Accounting paper

Chartz 1-2-3 is a top-selling electronic spreadsheet product. Chartz is about to release version 5.0. It divides its customers into two groups: new customers and upgrade customers (those who previously purchased Chartz 1-2-3 4.0 or earlier versions). Although the same physical product is provided to each customer group, sizable differences exist in selling prices and variable marketing costs:

 

                                                   New Customers                              Upgrade Customers______ 

Selling price                                                    $195                                                    $115

Variable costs

Manufacturing            $15                                                         $15

Marketing                      50                     65                                  20                  35

Contribution margin                                       $130                                                     $ 80

 

The fixed costs of Chartz 1-2-3 5.0 are $16,500,000. The planned sales mix in units is 60% new customers and 40% upgrade customers.

 

Required:

1.      What is the Chartz 1-2-3 5.0 breakeven point in units, assuming that the planned 60%>40% sales mix is attained?
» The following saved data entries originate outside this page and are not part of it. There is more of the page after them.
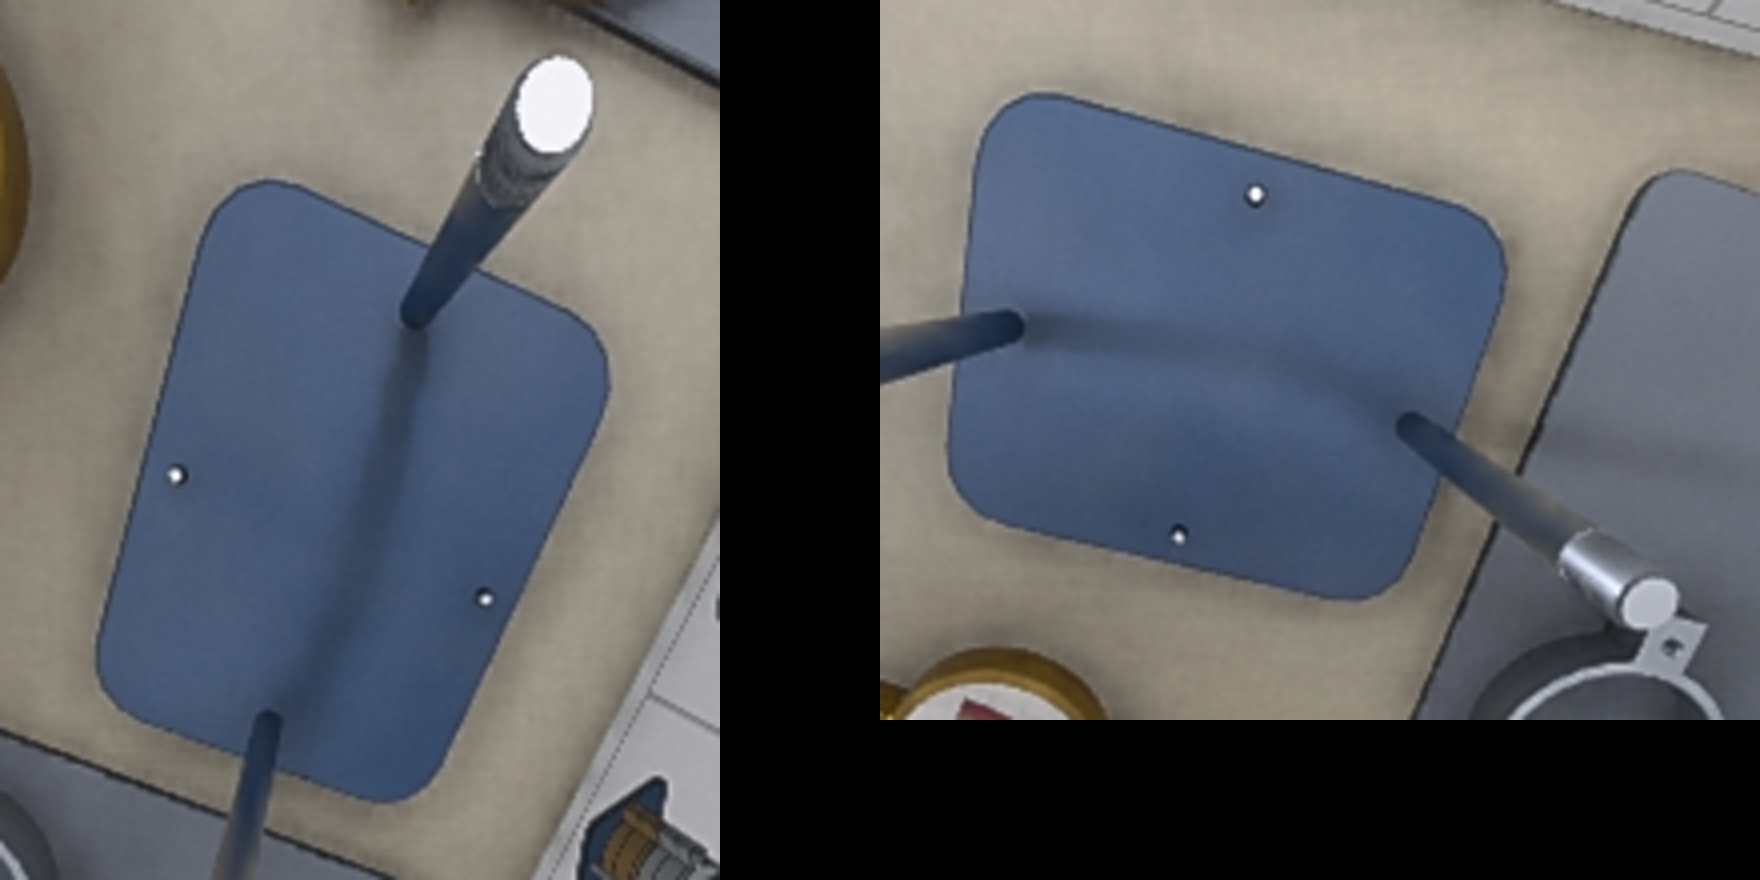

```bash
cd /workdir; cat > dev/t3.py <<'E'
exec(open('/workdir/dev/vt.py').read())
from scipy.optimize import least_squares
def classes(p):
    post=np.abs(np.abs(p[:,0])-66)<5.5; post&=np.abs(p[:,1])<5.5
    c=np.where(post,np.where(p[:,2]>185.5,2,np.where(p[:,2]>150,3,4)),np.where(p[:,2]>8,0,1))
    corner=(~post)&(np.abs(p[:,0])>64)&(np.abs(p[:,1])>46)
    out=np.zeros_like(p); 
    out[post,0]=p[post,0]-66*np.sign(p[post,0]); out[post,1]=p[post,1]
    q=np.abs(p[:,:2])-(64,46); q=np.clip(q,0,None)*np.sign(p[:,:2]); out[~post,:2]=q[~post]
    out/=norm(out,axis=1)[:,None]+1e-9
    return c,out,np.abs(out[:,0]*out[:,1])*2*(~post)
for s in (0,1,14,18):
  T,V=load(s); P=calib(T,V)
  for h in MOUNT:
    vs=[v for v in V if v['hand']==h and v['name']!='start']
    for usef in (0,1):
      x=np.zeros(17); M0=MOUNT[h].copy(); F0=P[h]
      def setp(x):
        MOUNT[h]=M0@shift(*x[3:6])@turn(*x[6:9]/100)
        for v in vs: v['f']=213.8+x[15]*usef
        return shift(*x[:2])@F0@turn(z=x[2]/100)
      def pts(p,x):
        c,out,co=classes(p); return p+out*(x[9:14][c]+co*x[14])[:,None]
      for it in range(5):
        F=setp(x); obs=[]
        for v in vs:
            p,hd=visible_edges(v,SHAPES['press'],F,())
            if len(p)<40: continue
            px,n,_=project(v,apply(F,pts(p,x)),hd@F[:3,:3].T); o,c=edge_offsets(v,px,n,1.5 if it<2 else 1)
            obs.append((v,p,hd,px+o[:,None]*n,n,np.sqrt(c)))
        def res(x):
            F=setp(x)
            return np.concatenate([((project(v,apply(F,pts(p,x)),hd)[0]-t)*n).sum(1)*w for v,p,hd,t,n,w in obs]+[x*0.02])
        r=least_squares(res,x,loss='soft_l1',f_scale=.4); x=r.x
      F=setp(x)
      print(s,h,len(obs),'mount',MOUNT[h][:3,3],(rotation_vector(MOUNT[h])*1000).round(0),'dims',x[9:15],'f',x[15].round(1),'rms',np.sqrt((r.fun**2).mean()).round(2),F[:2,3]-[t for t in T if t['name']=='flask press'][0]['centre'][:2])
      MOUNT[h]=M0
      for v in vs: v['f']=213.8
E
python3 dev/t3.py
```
2.      If the sales mix is attained, what is the operating income when 170,000 total units are sold?

3.      Show how the breakeven point in units changes with the following customer mixes:

a.      New 40% and upgrade 60%

b.      New 80% and upgrade 20%

Comment on the results.

 

The Janowski Company has three product lines of mugs—A, B, and C— with contribution margins of $5, $4, and $3, respectively. The president foresees sales of 168,000 units in the coming period, consisting of 24,000 units of A, 96,000 units of B, and 48,000 units of C. The company’s fixed costs for the period are $405,000.

 

Required:

1.      What is the company’s breakeven point in units, assuming that the given sales mix is maintained?

2.      If the sales mix is maintained, what is the total contribution margin when 168,000 units are sold? What is the operating income?

3.      What would operating income be if the company sold 24,000 units of A, 48,000 units of B, and 96,000 units of C? What is the new breakeven point in units if these relationships persist in the next period?

4.      Comparing the breakeven points in requirements 1 and 3, is it always better for a company to choose the sales mix that yields the lower breakeven point? Explain.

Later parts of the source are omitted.